Consider these two instances:
In my opinion, I am a data science enthusiast.
I am seeking a position as a data scientist.
For the above-mentioned sentences, the GloVe co-occurrence matrix could appear like this:
This co-occurrence matrix helps us comprehend the frequency of words appearing in the same row or column. It’s worth noting that the total number of instances each word appears in a given time frame is used to generate this co-occurrence matrix. If there are 1,000,000 unique words in a text corpus, the co-occurrence matrix will be of the same size – 1,000,000 by 1,000,000. GloVe’s fundamental concept is that the model can “learn” word representations by analyzing their co-occurrence in the data.
To gain a more profound understanding of the co-occurrence probability ratios utilized in the GloVe model, let us examine an example from the Stanford study. Let’s look at the likelihood of the words ‘ice’ and ‘steam’ appearing in combination with other words within a 6 billion-word corpus. The actual probability, as determined by the study, is as follows:
Assuming that the variable ‘k’ represents a group of terms, we expect that the Pik/Pjk ratio for terms linked to the ‘solid’ group (i.e., terms related to ice but not steam) will be substantially higher. By contrast, the ratio for terms associated with the ‘gas’ group (i.e., terms related to steam but not ice) is expected to be low. For terms like water or fashion, which are related to both ice and steam or neither, we anticipate the ratio to be roughly one.
Using ratios of co-occurrence probabilities instead of the actual probabilities themselves is more effective in differentiating useful terms like “solid” and “gas” from less meaningful ones, like “fashion” and “water.” This enhances word separation capabilities. Consequently, the GloVe word vector learning approach starts with ratios of co-occurrence probabilities rather than the probabilities themselves.
BERT (Bidirectional Encoder Representations from Transformers)

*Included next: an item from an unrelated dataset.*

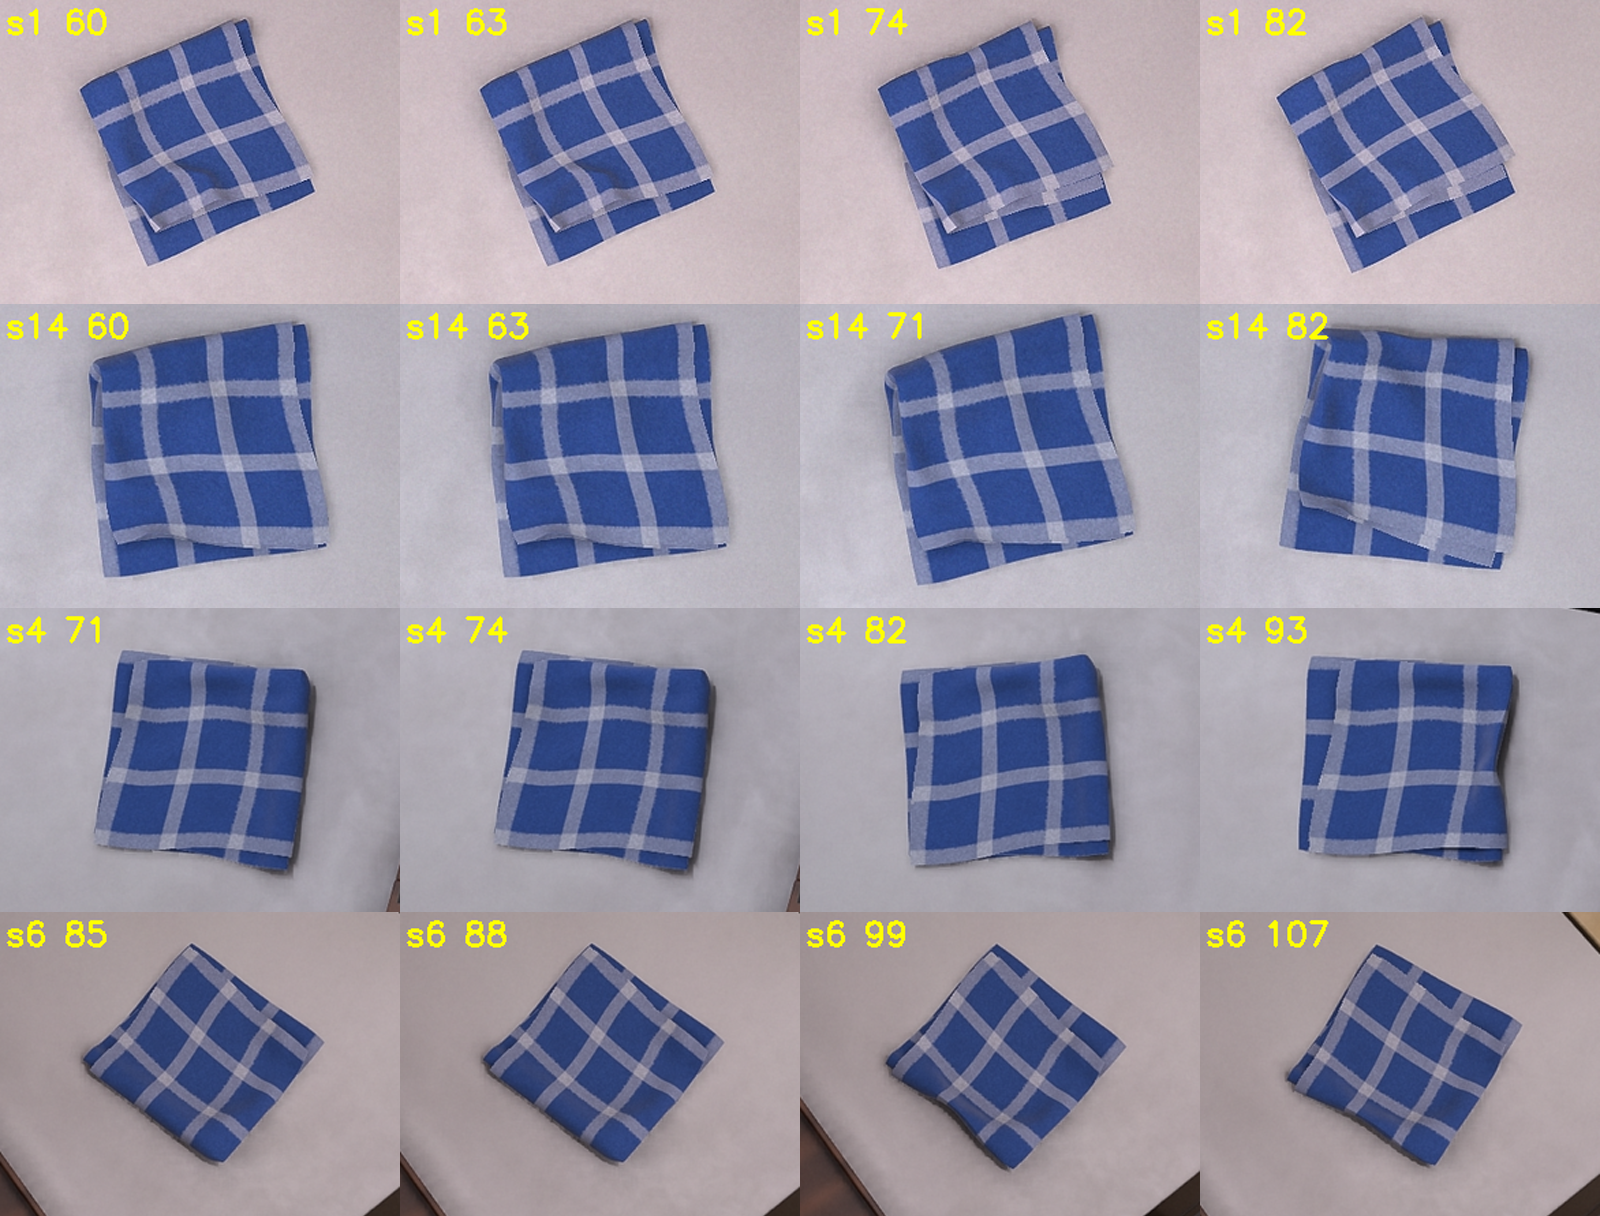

This NLP algorithm uses transformers, a type of tool, to manipulate text. BERT-Base has 110 million parameters, while BERT-Large has 340 million parameters.
The attention mechanism used in this model enables the creation of world embeddings that are very context-dependent. After training the embedding, it’s fed as input to the next BERT layer, allowing that layer’s attention mechanism to comprehend the association between words both to the left and right of them.
This approach is more advanced than previous ones because it produces more precise word embeddings. This is primarily due to the use of a large word corpus and a pre-trained model that employs data from Wikipedia. To make this method more effective for task-specific datasets, the embeddings can be fine-tuned.
It is highly beneficial for cross-lingual translation.
Recent progress in deep learning models, like Gated Recurrent Unit (GRU), Long Short-Term Memory (LSTM), and Transformers, have exhibited their usefulness in Natural Language Processing (NLP) tasks, including sentiment classification, named entity recognition, and speech recognition. To leverage these models, they can be trained using word embeddings.
After much consideration, I have compiled this summary checklist.
- Bag of words: identifies features from the text
- Keyword extraction and information retrieval using the TF-IDF index
- Semantic analysis task using Word2Vec
- Word analogy and named entity recognition tasks worldwide
- BERT platform for question-answering and translation
In this post, we performed a comparative evaluation of two commonly-used Natural Language Processing (NLP) vectorization techniques: Bag of Words (BoW) and Term Frequency–Inverse Document Frequency (TF-IDF). In doing so, we pointed out the limitations of each approach and how they can be addressed through word-embedding methods such as GloVe and Word2Vec, which employ dimensionality reduction and contextual similarity. Following a discussion of the potential of word embeddings, it is apparent that they can have tremendous practical value in everyday life.